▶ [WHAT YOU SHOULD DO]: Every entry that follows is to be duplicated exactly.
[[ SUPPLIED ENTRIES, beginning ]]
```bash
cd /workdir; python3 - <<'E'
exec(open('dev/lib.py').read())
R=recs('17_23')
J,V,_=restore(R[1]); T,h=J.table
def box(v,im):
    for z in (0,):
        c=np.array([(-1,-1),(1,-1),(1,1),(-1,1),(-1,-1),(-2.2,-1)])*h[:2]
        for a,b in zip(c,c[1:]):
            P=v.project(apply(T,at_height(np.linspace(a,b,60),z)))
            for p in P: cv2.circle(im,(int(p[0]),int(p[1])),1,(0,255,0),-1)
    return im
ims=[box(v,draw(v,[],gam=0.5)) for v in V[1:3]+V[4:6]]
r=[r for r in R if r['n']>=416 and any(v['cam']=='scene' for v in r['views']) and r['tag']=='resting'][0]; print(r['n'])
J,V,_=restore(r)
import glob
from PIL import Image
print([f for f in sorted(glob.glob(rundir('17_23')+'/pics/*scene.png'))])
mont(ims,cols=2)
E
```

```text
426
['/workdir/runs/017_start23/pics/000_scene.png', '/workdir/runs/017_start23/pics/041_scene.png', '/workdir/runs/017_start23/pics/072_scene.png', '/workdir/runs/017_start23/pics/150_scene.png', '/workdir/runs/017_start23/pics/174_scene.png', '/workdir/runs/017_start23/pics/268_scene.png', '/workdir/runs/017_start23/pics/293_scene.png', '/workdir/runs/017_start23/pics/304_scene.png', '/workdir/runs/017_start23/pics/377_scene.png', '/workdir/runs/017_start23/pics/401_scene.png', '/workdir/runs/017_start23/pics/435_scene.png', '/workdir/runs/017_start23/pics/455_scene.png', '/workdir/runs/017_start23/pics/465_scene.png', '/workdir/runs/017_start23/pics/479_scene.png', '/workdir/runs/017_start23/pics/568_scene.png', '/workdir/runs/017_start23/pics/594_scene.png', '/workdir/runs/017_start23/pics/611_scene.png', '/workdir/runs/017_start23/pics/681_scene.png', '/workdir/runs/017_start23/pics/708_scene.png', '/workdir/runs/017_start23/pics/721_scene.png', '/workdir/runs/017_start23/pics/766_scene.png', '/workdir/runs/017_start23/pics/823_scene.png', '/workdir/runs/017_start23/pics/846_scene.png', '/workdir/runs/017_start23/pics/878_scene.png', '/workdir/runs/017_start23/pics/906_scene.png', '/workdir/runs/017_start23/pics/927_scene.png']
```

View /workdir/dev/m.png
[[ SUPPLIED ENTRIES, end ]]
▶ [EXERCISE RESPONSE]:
```bash
cd /workdir; python3 - <<'E'
exec(open('dev/lib.py').read())
R=recs('17_23')
J,V,_=restore(R[1]); T,h=J.table
def box(v,im):
    for z in (0,):
        c=np.array([(-1,-1),(1,-1),(1,1),(-1,1),(-1,-1),(-2.2,-1)])*h[:2]
        for a,b in zip(c,c[1:]):
            P=v.project(apply(T,at_height(np.linspace(a,b,60),z)))
            for p in P: cv2.circle(im,(int(p[0]),int(p[1])),1,(0,255,0),-1)
    return im
ims=[box(v,draw(v,[],gam=0.5)) for v in V[1:3]+V[4:6]]
r=[r for r in R if r['n']>=416 and any(v['cam']=='scene' for v in r['views']) and r['tag']=='resting'][0]; print(r['n'])
J,V,_=restore(r)
import glob
from PIL import Image
print([f for f in sorted(glob.glob(rundir('17_23')+'/pics/*scene.png'))])
mont(ims,cols=2)
E
```

```text
426
['/workdir/runs/017_start23/pics/000_scene.png', '/workdir/runs/017_start23/pics/041_scene.png', '/workdir/runs/017_start23/pics/072_scene.png', '/workdir/runs/017_start23/pics/150_scene.png', '/workdir/runs/017_start23/pics/174_scene.png', '/workdir/runs/017_start23/pics/268_scene.png', '/workdir/runs/017_start23/pics/293_scene.png', '/workdir/runs/017_start23/pics/304_scene.png', '/workdir/runs/017_start23/pics/377_scene.png', '/workdir/runs/017_start23/pics/401_scene.png', '/workdir/runs/017_start23/pics/435_scene.png', '/workdir/runs/017_start23/pics/455_scene.png', '/workdir/runs/017_start23/pics/465_scene.png', '/workdir/runs/017_start23/pics/479_scene.png', '/workdir/runs/017_start23/pics/568_scene.png', '/workdir/runs/017_start23/pics/594_scene.png', '/workdir/runs/017_start23/pics/611_scene.png', '/workdir/runs/017_start23/pics/681_scene.png', '/workdir/runs/017_start23/pics/708_scene.png', '/workdir/runs/017_start23/pics/721_scene.png', '/workdir/runs/017_start23/pics/766_scene.png', '/workdir/runs/017_start23/pics/823_scene.png', '/workdir/runs/017_start23/pics/846_scene.png', '/workdir/runs/017_start23/pics/878_scene.png', '/workdir/runs/017_start23/pics/906_scene.png', '/workdir/runs/017_start23/pics/927_scene.png']
```

View /workdir/dev/m.png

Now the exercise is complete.